The double-visit rule became a defining moment for one Giants manager. Now it could define another manager in a much less flattering way.

— Reported from San Francisco

(Photo: Jeff Chiu / Associated Press)

‘Mental screw-up’: Another blunder, another hit to Gabe Kapler’s reputation (1)‘Mental screw-up’: Another blunder, another hit to Gabe Kapler’s reputation (2)

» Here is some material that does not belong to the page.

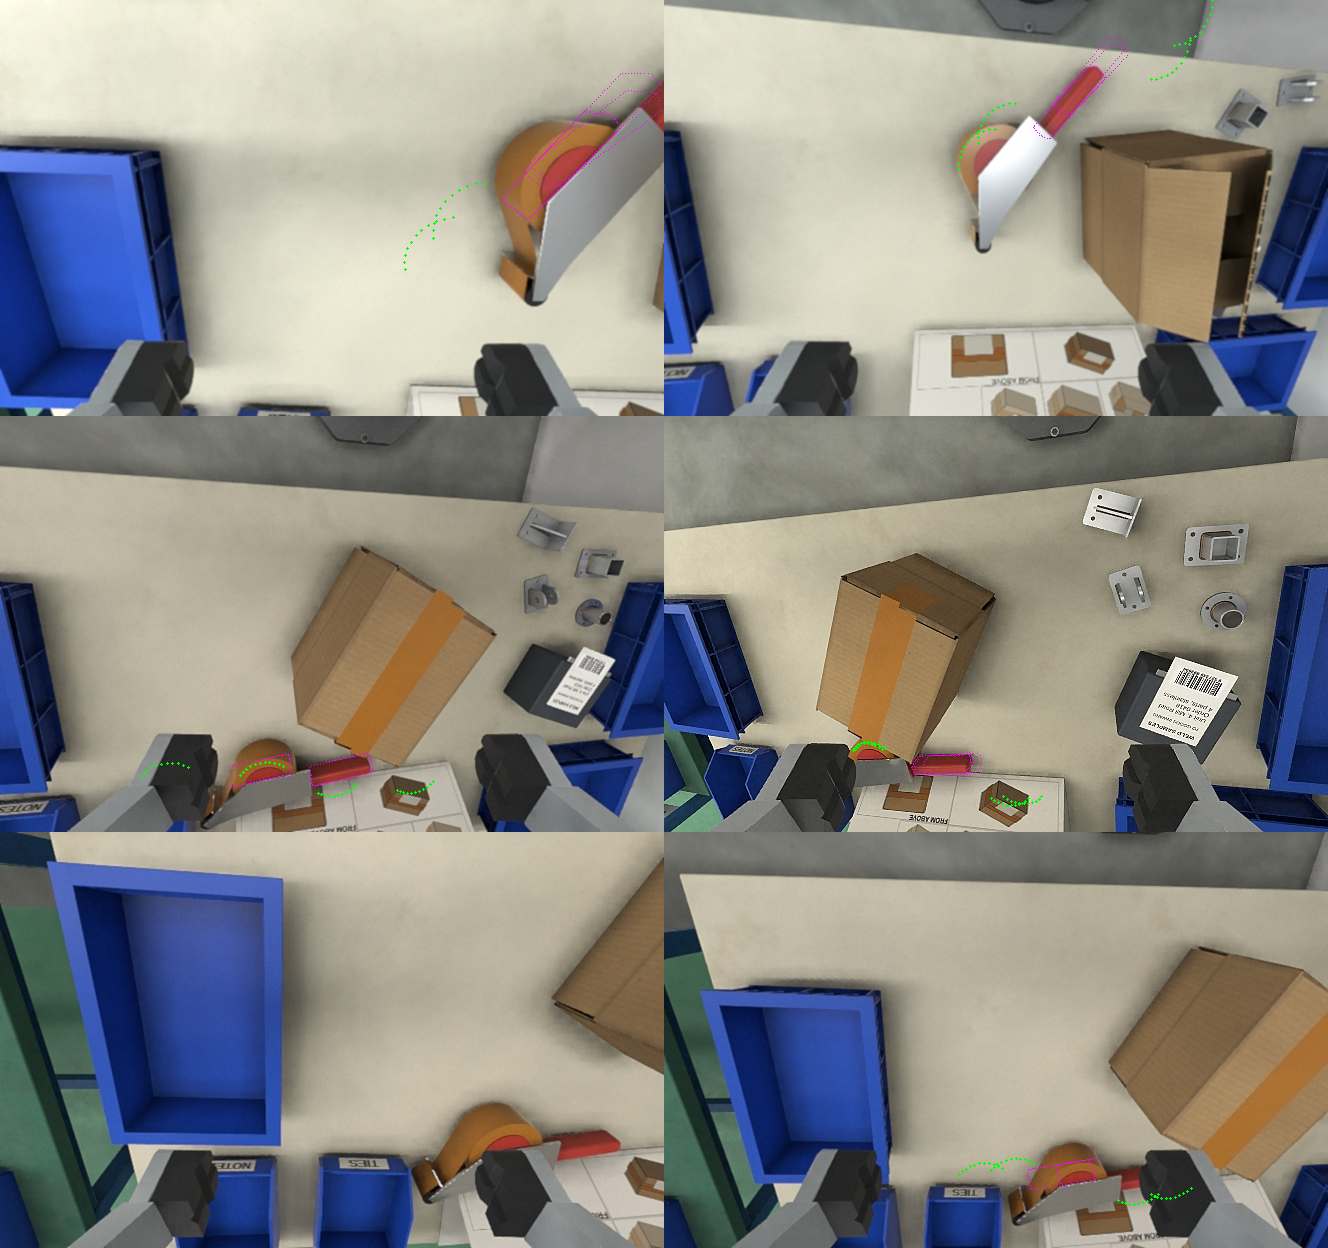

Andrew Baggarly is a senior writer for The Athletic and covers the San Francisco Giants. He has covered Major League Baseball for more than two decades, including the Giants since 2004 for the Oakland Tribune, San Jose Mercury News and Comcast SportsNet Bay Area. He is the author of two books that document the most successful era in franchise history: “A Band of Misfits: Tales of the 2010 San Francisco Giants” and “Giant Splash: Bondsian Blasts, World Series Parades and Other Thrilling Moments By the Bay.” Follow Andrew on Twitter @extrabaggs

‘Mental screw-up’: Another blunder, another hit to Gabe Kapler’s reputation (2024)

FAQs

Does Gabe Kapler have a wife? ›

His blog discusses fitness, nutrition, health, and leadership. Kapler and his wife co-founded the Gabe Kapler Foundation, which is dedicated to educating the public about domestic violence, and helping women escape abusive relationships.

Who will hire Gabe Kapler? ›

Marlins To Hire Gabe Kapler As Assistant General Manager.

Does Gabe Kapler have tattoos? ›

On Gabe Kapler's left hand is a tattoo of a rose, along with the date “12-20-20.” The ink is front and center -- right where the Giants manager said it belongs.